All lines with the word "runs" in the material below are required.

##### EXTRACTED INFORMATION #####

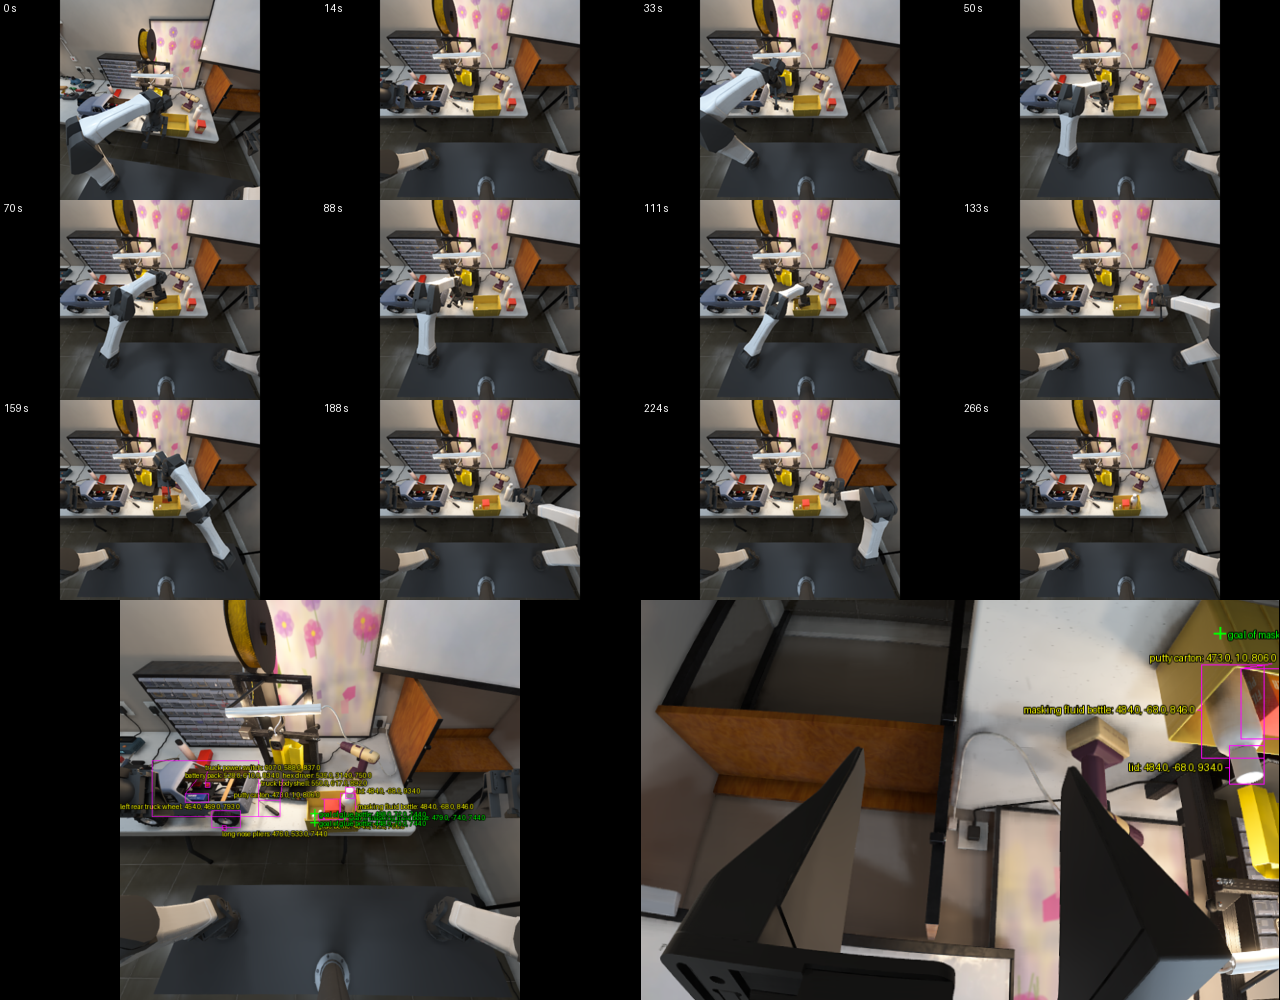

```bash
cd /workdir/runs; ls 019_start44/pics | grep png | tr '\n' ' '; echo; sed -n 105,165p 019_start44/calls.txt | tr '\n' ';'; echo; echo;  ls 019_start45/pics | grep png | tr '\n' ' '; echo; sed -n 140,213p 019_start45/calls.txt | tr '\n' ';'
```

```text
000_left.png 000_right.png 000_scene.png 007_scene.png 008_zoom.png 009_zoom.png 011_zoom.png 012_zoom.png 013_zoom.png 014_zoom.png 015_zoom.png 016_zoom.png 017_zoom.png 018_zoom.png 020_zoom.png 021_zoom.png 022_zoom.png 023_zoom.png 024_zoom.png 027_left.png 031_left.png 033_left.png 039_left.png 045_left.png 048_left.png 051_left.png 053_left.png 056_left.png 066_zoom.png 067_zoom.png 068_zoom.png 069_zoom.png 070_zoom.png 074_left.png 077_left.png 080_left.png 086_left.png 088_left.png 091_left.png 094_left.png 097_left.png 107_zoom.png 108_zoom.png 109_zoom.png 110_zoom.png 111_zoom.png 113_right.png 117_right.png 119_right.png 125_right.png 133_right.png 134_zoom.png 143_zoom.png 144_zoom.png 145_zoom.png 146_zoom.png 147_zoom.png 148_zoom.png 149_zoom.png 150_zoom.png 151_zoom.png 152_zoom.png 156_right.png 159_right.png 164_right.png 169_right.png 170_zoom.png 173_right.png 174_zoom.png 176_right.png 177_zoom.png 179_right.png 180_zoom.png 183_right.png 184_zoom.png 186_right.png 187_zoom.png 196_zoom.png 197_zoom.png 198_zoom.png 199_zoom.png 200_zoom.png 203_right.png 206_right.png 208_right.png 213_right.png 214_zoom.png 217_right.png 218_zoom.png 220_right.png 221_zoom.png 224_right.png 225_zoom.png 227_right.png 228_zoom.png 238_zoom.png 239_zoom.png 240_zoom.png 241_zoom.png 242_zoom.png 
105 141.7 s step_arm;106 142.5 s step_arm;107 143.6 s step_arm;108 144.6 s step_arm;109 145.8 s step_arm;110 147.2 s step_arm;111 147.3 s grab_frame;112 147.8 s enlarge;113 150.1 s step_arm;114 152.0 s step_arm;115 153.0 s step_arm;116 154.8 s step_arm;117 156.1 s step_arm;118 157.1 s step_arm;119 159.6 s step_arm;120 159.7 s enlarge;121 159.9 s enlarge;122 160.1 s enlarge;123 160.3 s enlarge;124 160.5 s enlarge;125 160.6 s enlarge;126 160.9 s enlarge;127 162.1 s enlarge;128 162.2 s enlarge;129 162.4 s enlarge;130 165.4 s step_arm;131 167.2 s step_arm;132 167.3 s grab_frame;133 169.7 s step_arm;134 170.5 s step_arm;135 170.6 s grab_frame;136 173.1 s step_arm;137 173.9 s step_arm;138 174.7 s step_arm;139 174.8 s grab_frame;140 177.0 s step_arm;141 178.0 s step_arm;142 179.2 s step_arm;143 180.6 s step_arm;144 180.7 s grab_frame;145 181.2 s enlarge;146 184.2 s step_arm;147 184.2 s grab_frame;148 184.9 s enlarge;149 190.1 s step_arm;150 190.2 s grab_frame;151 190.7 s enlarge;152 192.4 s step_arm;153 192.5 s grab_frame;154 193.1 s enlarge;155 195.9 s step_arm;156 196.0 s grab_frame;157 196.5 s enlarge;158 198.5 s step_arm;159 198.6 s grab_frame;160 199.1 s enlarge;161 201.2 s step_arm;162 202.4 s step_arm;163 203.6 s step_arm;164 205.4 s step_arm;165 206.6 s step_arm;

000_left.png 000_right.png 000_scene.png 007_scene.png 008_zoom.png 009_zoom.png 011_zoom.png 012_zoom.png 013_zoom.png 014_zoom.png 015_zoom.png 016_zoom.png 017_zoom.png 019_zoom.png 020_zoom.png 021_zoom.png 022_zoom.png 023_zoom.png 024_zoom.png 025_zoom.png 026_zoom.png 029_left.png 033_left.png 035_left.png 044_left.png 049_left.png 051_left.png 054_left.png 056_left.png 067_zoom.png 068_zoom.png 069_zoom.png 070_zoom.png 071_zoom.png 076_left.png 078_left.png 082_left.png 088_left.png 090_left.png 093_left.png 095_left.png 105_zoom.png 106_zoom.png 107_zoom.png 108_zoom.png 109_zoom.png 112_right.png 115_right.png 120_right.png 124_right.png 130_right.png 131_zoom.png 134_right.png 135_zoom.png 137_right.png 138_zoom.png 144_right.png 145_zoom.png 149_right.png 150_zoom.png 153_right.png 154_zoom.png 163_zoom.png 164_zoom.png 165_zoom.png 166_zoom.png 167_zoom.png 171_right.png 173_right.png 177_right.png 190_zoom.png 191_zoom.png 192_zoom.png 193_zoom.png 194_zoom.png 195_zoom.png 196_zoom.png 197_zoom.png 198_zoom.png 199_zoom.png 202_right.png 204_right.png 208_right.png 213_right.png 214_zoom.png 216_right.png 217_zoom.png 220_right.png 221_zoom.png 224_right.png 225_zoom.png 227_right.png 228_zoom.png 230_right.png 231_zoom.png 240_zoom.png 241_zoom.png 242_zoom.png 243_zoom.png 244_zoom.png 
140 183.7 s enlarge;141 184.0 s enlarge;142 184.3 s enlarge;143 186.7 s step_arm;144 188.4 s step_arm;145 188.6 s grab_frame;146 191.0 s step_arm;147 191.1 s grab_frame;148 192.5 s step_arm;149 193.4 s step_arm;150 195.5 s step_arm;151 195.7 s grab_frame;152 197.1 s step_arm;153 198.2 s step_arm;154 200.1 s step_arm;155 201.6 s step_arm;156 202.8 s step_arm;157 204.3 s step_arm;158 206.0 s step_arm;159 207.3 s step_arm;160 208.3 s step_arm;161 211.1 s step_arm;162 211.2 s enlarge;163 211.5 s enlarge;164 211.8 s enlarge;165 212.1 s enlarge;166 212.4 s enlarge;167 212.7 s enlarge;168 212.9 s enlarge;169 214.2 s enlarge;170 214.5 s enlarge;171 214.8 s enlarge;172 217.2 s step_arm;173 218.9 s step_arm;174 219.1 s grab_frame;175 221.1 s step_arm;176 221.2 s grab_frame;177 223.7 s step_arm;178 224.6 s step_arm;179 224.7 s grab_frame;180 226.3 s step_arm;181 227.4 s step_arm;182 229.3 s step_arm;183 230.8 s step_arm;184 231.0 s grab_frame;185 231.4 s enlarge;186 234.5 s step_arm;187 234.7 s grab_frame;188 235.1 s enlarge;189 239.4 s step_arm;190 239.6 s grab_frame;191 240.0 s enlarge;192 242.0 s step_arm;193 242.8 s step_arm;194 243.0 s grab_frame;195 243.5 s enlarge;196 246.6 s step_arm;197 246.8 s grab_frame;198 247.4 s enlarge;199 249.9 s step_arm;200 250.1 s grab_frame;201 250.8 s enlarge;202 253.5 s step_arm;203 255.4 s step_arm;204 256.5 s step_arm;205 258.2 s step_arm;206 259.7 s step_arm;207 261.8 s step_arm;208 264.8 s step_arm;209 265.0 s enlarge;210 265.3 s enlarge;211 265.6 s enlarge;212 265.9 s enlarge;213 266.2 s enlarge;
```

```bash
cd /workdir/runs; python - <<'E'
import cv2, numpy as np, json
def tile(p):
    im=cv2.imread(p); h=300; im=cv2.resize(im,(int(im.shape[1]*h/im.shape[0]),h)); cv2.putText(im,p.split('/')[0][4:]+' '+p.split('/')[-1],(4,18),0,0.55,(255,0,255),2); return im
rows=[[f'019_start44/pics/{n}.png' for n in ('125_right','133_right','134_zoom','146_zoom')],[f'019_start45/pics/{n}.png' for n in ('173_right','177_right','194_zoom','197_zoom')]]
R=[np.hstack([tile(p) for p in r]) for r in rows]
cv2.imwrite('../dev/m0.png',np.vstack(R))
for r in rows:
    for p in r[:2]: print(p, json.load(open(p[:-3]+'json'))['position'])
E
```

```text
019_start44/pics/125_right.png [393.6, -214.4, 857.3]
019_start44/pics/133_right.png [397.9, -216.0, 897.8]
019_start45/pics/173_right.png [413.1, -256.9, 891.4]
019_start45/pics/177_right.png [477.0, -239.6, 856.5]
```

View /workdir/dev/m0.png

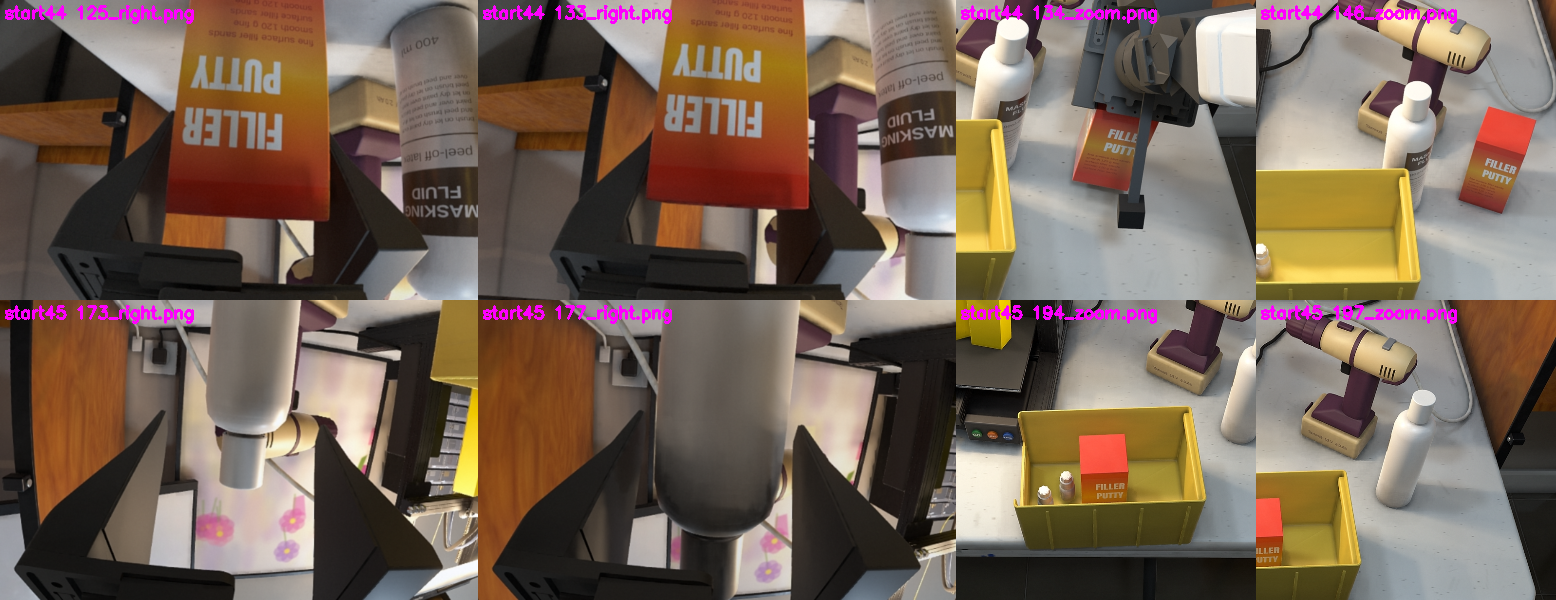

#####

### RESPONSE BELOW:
cd /workdir/runs; ls 019_start44/pics | grep png | tr '\n' ' '; echo; sed -n 105,165p 019_start44/calls.txt | tr '\n' ';'; echo; echo;  ls 019_start45/pics | grep png | tr '\n' ' '; echo; sed -n 140,213p 019_start45/calls.txt | tr '\n' ';'
cd /workdir/runs; python - <<'E'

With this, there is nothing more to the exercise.